Monday, 1 December 2008

A Snapshot of the 'Photo Man'

[By Rebecca Yap - First published in ForgePress 21 November]

Clouds of dust settle back to the parched dirt road as the Jeep photographer Tim Smith is travelling in slows to a halt. Three trips, sponsored by the British Council, to Yemen – a country where paperwork is troublesome, security checks are tight and photography of women must be done in secret – taught Tim that rigid itineraries lead nowhere and that there are no fixed answers to questions about why they are stopping.

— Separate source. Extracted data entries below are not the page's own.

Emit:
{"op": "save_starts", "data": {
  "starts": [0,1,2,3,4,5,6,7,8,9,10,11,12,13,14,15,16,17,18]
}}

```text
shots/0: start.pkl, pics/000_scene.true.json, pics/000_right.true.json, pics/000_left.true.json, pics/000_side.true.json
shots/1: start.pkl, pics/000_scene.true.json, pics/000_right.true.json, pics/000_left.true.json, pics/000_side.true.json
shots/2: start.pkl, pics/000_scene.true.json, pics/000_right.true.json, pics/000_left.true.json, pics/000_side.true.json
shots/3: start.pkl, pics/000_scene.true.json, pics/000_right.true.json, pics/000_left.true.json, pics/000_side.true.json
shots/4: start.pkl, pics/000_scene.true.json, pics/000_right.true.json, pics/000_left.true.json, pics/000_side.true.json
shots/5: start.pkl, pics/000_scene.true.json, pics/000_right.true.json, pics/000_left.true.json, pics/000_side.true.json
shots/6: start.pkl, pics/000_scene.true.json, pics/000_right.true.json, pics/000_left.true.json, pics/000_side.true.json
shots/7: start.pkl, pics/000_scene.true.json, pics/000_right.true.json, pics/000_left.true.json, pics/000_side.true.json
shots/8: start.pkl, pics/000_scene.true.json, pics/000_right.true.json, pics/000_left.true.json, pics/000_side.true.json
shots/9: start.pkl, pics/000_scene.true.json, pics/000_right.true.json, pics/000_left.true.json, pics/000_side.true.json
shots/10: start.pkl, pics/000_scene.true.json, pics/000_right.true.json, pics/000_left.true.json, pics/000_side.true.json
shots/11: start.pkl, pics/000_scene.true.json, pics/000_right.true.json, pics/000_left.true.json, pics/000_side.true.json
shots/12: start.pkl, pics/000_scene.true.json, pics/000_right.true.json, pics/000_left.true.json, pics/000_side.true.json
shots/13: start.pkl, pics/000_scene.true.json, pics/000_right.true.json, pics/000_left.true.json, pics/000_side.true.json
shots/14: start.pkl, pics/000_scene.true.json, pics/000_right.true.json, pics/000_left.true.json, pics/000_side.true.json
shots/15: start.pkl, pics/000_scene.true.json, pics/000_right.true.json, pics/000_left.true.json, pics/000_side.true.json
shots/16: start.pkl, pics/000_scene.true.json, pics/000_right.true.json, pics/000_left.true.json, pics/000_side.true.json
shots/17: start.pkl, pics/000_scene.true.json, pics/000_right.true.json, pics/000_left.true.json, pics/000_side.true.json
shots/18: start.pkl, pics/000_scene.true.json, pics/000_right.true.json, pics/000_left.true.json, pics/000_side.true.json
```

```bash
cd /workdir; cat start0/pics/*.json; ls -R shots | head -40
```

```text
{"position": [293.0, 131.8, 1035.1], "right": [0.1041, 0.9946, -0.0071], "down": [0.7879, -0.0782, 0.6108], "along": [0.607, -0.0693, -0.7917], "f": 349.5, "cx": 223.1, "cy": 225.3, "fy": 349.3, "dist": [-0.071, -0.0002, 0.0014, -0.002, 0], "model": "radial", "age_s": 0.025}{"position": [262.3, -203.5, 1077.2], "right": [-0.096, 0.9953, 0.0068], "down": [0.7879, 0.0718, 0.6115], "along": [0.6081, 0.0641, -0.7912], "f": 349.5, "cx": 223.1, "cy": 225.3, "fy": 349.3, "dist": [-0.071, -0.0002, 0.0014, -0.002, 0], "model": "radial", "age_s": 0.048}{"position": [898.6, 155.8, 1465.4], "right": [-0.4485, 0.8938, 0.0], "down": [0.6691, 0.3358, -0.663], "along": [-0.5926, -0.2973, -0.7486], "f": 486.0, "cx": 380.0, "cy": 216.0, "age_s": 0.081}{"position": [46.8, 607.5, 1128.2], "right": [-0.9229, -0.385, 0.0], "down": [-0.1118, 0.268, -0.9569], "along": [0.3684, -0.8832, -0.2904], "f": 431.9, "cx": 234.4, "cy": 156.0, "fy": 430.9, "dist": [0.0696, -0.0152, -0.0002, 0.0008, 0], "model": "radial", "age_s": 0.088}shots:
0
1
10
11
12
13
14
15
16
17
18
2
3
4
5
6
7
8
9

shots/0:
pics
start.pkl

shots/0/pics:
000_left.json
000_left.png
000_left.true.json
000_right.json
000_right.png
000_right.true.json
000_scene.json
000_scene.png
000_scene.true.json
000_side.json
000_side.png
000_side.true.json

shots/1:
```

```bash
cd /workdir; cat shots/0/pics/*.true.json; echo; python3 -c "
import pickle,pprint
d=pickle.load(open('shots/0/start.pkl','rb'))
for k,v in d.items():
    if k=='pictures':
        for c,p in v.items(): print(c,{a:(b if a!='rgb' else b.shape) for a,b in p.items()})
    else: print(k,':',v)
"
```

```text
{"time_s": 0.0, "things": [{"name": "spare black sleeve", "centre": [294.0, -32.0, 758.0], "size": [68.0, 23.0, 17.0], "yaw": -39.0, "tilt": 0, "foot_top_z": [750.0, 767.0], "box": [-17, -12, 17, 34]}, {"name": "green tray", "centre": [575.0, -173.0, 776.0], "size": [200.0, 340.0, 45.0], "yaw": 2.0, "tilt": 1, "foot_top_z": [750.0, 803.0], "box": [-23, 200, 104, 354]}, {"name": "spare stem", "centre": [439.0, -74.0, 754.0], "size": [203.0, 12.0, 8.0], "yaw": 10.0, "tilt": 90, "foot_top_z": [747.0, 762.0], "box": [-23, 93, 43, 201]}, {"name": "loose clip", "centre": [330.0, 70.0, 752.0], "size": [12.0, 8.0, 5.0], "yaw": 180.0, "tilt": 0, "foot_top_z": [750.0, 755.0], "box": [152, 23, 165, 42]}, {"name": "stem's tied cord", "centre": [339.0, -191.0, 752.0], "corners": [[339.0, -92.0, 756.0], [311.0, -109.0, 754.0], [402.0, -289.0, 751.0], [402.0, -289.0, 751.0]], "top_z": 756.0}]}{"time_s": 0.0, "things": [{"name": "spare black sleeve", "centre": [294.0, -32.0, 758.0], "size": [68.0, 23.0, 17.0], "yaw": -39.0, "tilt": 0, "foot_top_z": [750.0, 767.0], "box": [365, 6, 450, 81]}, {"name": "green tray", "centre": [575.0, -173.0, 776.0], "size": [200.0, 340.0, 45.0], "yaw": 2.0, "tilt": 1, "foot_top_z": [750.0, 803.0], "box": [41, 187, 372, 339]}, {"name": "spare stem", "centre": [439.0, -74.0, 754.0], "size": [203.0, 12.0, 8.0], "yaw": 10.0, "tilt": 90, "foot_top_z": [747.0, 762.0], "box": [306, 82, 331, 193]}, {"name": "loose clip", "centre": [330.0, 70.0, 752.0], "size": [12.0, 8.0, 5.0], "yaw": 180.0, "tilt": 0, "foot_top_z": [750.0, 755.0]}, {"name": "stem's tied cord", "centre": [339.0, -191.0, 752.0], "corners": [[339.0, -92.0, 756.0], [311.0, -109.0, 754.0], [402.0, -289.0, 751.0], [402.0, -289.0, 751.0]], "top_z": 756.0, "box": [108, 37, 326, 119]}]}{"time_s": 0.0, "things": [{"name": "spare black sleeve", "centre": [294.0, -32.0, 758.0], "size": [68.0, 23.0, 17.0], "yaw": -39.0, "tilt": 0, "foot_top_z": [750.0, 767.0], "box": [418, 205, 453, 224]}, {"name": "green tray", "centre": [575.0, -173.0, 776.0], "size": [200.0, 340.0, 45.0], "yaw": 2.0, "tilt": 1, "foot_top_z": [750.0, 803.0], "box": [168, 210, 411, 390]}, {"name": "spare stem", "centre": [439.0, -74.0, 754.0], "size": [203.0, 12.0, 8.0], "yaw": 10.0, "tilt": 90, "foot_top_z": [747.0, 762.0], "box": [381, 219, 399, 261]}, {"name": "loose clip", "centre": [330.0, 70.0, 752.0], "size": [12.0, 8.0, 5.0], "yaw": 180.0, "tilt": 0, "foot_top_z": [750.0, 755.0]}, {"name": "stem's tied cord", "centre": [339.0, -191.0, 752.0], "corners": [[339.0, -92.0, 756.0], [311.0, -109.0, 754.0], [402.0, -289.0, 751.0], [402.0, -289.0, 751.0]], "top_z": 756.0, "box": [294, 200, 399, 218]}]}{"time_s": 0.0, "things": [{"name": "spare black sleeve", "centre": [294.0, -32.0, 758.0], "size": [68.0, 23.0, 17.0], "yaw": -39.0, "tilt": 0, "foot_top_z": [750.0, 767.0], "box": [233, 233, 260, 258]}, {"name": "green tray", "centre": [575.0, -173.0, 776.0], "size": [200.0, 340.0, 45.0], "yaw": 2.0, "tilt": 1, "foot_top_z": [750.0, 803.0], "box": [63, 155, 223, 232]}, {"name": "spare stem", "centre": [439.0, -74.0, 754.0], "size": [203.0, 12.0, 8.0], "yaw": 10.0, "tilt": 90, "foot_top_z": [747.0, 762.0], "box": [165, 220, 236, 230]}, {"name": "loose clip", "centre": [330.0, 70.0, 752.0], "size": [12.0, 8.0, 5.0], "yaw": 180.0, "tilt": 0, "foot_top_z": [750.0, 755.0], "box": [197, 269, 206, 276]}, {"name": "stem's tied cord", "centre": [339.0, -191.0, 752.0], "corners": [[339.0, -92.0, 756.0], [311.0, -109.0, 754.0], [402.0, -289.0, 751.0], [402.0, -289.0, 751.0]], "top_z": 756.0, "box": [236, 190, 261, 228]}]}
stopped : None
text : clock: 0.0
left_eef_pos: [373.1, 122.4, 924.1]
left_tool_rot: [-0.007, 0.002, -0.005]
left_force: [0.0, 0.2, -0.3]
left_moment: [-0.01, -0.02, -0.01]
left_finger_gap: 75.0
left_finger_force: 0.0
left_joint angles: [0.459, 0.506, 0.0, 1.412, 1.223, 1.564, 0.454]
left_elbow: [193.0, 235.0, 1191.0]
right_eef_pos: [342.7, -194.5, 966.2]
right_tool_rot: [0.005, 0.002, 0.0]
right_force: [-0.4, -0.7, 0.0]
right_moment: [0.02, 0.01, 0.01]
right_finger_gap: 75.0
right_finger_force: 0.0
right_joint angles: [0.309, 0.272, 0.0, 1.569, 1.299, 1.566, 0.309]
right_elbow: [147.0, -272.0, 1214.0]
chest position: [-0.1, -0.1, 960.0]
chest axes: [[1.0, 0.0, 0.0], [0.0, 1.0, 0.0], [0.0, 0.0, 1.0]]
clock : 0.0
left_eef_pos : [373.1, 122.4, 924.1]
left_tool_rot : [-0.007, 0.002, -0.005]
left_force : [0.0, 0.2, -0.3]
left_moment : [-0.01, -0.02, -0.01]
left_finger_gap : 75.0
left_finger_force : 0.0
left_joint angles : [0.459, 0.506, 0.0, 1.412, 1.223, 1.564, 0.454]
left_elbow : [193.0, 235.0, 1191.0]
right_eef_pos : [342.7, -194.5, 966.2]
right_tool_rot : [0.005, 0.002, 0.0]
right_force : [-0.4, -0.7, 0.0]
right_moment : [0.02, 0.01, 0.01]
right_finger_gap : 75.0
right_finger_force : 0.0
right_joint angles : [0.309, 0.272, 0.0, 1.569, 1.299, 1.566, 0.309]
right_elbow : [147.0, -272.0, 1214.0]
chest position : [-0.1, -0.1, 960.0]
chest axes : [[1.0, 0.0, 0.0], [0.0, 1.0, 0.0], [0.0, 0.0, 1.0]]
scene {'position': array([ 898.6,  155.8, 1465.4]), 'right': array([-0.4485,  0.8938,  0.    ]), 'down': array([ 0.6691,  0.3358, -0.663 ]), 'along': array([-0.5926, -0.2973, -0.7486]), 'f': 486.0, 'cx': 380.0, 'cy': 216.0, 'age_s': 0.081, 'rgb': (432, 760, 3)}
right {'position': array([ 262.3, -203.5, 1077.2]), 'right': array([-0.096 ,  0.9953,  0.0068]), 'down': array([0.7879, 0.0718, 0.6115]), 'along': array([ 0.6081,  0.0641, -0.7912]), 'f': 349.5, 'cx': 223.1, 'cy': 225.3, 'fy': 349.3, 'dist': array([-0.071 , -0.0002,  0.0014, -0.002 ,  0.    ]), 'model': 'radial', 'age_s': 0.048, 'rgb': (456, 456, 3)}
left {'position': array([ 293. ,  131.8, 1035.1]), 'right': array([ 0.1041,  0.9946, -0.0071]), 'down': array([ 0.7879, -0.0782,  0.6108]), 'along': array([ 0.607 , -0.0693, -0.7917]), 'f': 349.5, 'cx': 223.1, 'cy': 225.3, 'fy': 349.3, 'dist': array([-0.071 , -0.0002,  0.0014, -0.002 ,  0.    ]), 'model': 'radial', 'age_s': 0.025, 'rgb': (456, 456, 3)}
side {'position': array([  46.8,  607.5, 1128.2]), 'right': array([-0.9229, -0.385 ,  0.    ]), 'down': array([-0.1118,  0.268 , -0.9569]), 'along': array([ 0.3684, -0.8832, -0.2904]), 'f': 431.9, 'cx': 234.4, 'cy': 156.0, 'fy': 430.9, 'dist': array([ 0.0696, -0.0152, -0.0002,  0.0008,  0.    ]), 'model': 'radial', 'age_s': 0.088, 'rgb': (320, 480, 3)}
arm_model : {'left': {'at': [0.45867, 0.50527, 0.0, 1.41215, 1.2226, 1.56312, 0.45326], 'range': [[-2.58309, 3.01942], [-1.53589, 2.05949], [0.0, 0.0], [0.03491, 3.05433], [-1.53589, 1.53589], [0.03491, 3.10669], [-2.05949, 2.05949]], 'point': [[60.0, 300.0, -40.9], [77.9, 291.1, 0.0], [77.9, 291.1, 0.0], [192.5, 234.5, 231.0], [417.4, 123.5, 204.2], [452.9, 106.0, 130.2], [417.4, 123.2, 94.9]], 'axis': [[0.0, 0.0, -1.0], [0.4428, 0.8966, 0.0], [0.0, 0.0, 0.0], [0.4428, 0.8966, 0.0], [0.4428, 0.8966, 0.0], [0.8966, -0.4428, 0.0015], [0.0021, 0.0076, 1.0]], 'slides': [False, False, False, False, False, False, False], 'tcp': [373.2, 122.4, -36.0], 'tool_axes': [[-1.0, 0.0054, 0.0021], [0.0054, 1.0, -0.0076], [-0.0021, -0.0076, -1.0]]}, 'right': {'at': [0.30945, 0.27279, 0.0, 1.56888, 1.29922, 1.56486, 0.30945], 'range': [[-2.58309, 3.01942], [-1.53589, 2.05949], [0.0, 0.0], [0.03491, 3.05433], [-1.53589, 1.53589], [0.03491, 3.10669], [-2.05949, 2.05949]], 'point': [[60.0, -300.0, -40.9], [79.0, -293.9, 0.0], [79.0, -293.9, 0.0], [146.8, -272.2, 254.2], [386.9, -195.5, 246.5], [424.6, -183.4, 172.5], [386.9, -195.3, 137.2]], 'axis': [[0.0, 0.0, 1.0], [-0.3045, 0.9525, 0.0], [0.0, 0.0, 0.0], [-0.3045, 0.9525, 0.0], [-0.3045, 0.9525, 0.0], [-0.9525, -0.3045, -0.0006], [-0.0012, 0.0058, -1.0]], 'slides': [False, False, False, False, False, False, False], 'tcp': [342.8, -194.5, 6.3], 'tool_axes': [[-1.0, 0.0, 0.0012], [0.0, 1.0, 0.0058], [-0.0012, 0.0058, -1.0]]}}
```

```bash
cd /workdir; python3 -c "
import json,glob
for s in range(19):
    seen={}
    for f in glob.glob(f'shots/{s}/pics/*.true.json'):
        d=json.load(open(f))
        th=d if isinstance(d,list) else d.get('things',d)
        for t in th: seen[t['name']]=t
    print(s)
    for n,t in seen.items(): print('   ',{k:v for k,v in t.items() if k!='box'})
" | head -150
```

Now miles away from Yemen’s third largest city Ta’izz, a small crowd grows alongside the Jeep. Many Yemenis have come with arms outstretched, their wrinkled hands clutching yellowed British documents in the hope that "the white man from Britain" might be able to help them retrieve the pension they were entitled to during days of labour in Britain.

They have come to the wrong man. All Tim has is a stack of portrait shots of Yemenis he had taken as an example to other Yemenis who might volunteer to have theirs taken.

Among the crestfallen Yemenis, a man starts pointing at a picture and repeating excitedly: "That man is his father! That man is his father!" By sheer coincidence, the son of Fayed Ali Al-Ahmed, a man Tim photographed in Newport in 1984, recognised the picture of his father and agreed to take Tim to him once again. A few days later, Tim made a worthy trip back to Ta’izz where he met Fayed Ali Al-Ahmed and took his portrait for the second time; a moment in 2007 forever sealed in his memory.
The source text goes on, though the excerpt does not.